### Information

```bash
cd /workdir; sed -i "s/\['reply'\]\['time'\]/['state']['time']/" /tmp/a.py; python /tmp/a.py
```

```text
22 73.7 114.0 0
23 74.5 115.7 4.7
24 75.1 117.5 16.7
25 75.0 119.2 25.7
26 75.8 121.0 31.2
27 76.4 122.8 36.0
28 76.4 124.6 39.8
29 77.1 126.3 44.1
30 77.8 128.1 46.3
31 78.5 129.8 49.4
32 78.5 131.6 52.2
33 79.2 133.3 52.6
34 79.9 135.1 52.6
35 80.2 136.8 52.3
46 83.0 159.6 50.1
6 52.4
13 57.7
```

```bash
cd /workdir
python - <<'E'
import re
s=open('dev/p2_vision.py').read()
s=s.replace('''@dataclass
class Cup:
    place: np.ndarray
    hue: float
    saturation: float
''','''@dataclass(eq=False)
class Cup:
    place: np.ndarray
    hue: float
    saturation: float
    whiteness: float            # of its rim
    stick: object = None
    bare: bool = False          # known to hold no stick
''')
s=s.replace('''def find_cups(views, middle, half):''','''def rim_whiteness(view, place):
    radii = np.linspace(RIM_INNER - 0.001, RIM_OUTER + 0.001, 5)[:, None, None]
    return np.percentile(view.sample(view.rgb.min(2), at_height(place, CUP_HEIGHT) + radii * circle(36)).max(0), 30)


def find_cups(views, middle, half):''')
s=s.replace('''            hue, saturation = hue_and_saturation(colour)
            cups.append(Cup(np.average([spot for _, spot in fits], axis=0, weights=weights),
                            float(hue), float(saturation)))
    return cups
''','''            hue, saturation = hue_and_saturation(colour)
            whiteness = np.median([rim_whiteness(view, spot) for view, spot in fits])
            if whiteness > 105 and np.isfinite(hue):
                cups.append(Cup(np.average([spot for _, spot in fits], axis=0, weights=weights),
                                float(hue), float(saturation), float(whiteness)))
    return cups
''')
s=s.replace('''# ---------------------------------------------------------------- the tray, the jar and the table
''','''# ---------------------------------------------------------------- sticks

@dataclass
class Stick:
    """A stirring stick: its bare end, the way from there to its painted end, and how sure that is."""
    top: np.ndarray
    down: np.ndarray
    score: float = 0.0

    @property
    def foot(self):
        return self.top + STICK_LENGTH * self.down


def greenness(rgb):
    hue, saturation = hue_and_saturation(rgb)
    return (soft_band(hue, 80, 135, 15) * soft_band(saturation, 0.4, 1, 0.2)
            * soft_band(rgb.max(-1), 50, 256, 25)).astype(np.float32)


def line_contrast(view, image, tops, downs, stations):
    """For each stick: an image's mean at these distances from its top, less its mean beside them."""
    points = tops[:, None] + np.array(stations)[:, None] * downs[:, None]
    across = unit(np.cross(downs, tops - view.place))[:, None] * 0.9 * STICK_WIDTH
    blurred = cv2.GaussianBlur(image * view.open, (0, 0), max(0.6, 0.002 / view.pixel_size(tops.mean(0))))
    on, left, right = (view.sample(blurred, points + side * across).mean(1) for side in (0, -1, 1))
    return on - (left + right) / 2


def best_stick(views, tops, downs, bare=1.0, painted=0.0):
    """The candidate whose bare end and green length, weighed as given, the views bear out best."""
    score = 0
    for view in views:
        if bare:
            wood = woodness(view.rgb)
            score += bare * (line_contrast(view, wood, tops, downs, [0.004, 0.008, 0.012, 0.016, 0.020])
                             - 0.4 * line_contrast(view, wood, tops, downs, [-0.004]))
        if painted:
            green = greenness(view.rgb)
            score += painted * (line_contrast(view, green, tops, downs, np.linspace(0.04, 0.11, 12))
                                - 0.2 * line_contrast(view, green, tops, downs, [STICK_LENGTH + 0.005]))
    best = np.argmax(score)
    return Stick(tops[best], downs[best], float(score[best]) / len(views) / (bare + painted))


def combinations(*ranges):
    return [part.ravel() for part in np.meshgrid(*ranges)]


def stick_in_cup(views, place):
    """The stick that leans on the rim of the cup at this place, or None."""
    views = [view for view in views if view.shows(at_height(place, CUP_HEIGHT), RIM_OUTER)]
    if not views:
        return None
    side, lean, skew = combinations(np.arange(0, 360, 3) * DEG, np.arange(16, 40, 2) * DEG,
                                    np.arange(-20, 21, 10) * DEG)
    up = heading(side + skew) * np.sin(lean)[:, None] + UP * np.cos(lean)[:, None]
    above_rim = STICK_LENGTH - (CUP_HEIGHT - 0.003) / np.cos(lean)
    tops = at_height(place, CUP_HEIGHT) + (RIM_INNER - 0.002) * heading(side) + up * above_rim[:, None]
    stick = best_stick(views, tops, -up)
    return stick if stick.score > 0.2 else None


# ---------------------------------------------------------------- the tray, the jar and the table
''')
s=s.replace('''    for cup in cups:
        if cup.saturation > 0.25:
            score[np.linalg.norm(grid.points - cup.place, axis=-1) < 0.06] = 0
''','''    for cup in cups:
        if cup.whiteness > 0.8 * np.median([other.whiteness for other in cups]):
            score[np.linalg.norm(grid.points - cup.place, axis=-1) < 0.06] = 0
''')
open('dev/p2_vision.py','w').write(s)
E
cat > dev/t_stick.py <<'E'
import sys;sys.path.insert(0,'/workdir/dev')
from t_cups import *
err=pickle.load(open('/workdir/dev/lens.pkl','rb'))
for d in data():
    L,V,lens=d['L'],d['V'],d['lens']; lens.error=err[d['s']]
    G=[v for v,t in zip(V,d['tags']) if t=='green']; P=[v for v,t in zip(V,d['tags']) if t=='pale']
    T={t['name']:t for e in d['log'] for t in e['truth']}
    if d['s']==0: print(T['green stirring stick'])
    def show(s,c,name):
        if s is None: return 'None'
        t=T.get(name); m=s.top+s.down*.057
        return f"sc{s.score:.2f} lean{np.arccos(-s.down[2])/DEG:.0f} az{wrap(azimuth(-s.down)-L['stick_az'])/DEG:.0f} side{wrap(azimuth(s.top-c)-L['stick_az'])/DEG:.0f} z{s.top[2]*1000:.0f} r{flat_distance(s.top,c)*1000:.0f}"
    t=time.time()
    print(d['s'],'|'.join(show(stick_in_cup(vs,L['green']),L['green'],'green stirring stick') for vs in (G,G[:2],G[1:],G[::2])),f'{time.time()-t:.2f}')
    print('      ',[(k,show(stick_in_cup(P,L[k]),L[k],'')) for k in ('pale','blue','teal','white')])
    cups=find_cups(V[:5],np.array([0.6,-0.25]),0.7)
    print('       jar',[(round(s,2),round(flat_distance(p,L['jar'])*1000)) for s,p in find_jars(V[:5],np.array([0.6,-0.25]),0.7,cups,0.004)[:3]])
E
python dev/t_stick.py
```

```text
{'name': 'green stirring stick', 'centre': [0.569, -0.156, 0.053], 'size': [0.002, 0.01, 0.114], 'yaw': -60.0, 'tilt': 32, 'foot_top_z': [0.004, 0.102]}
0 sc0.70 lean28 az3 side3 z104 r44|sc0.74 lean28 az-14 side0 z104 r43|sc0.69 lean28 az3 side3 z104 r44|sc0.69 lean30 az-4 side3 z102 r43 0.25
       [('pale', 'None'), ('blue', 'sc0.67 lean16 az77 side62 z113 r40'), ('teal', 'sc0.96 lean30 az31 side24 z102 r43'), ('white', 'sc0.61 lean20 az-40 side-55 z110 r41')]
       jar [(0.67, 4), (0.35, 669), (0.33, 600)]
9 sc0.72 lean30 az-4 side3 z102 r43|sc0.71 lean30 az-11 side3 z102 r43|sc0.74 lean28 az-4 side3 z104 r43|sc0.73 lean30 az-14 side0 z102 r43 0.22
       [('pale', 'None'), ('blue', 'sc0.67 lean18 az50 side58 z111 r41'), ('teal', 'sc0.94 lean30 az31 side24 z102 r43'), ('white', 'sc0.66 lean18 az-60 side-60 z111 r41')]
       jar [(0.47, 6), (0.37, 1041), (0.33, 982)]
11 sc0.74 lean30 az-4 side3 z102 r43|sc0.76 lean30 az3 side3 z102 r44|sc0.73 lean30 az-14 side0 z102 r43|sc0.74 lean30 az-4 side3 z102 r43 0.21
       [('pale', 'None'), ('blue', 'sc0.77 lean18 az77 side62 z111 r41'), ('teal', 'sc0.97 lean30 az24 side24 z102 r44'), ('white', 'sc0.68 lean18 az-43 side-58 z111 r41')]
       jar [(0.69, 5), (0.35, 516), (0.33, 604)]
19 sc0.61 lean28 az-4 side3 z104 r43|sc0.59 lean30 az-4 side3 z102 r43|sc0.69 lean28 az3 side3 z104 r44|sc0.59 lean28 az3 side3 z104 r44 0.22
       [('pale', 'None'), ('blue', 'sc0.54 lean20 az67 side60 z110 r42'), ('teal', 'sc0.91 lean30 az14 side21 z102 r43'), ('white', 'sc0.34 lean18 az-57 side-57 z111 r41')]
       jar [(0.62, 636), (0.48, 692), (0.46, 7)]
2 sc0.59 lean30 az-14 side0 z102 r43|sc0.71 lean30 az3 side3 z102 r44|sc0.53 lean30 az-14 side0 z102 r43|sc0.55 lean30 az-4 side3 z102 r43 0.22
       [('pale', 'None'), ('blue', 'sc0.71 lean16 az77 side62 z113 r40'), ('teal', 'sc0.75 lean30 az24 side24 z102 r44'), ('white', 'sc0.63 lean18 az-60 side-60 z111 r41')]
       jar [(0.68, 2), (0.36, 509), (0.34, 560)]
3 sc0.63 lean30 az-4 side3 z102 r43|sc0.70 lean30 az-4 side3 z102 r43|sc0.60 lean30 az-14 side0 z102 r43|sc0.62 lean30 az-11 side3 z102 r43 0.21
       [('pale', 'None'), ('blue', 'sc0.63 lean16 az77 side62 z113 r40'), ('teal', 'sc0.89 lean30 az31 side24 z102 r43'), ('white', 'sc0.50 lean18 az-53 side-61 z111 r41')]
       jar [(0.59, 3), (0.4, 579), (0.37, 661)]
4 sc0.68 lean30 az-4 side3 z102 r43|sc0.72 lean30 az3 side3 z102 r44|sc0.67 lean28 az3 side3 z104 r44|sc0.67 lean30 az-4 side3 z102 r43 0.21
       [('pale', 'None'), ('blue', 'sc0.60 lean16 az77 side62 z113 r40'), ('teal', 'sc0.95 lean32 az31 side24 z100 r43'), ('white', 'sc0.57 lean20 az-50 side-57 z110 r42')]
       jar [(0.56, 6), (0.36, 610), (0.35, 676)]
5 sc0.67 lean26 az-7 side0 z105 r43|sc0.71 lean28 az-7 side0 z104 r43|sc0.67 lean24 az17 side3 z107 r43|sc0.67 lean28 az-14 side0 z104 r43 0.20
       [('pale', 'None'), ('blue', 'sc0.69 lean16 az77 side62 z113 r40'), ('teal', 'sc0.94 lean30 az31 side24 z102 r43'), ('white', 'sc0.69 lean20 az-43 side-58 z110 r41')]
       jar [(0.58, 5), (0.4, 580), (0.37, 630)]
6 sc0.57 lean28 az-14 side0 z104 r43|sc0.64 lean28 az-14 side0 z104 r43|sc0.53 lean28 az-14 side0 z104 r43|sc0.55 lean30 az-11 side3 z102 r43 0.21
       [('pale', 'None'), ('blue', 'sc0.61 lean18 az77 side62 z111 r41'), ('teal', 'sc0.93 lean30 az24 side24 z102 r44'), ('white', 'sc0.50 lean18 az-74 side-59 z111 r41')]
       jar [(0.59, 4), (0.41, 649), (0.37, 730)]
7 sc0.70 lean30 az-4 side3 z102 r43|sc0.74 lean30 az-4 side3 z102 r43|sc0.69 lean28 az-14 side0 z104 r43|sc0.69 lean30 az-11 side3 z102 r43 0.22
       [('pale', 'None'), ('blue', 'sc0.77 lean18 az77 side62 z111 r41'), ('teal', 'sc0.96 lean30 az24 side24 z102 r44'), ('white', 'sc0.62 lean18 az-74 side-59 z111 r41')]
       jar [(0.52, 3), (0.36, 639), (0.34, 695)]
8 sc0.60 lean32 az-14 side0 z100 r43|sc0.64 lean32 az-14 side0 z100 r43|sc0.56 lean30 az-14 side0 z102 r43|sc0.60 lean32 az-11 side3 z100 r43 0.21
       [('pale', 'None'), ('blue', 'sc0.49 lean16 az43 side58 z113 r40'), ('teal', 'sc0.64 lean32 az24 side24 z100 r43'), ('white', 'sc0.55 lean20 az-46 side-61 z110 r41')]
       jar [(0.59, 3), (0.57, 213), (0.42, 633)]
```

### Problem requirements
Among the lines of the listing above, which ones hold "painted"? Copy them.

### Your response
    """A stirring stick: its bare end, the way from there to its painted end, and how sure that is."""
def best_stick(views, tops, downs, bare=1.0, painted=0.0):
        if painted:
            score += painted * (line_contrast(view, green, tops, downs, np.linspace(0.04, 0.11, 12))
    return Stick(tops[best], downs[best], float(score[best]) / len(views) / (bare + painted))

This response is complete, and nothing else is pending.